A company with a higher profit margin than competitors is usually more efficient, flexible and able to take on new opportunities. “The higher your net profit margin, the more money you put in your pocket,” says Nadine Jaillet, a Senior Account Manager at BDC. A financial professional will offer guidance based on the information provided and offer a no-obligation call to better understand your situation. This means that the business earned $0.67 net income for every $1 of net revenue. If the business doesn’t have any of these deductions, the net revenue should be equal to the gross revenue. Net revenue is the figure we arrive at after deducting returns, allowances, and discounts from the gross revenue.

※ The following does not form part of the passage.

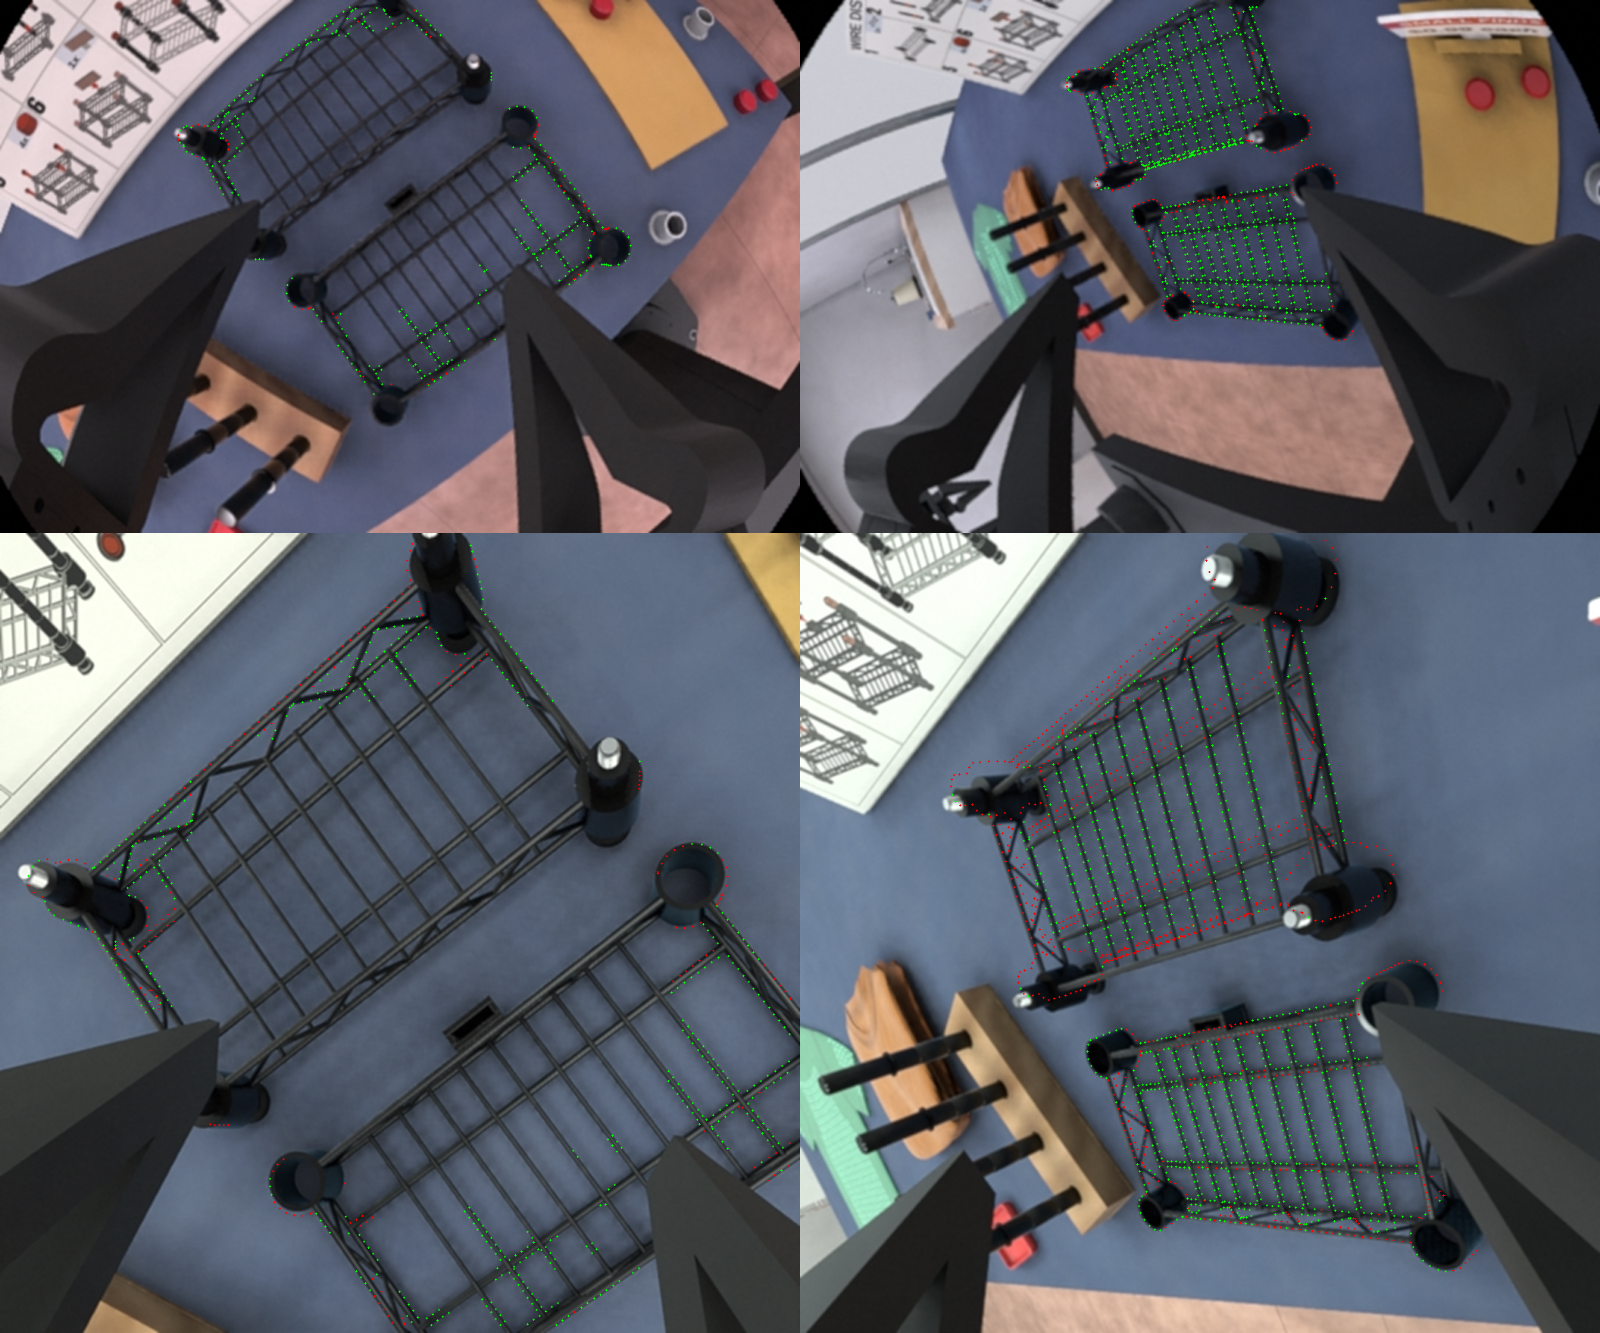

This means that it was able to generate $0.50 net income for every $1 of net revenue. This is because the net revenue represents how much revenue the business truly earned for a certain period. Net income is the main source of dividends that a business distributes to its shareholders.

What’s more, our complete suite of business services, from Worry-Free Compliance Service to our ZenBusiness Money App, can help your company stay on track. Net income is also called the bottom line for a company as it appears at the end of the income statement. When someone refers to profit margin, they are usually talking about the bottom line, or net profit margin. While net profit margin is important, there are three other kinds of profit margin that can also give you insights into the health of your business.

The gross margin only considers the cost of sales, while the operating margin only considers the cost of sales and operating expenses. Net income is the profit that a business after deducting all expenses (including taxes) from the revenue. Do note that the after-tax profit margin alone isn’t enough to provide an exact measure of a business’s financial well-being.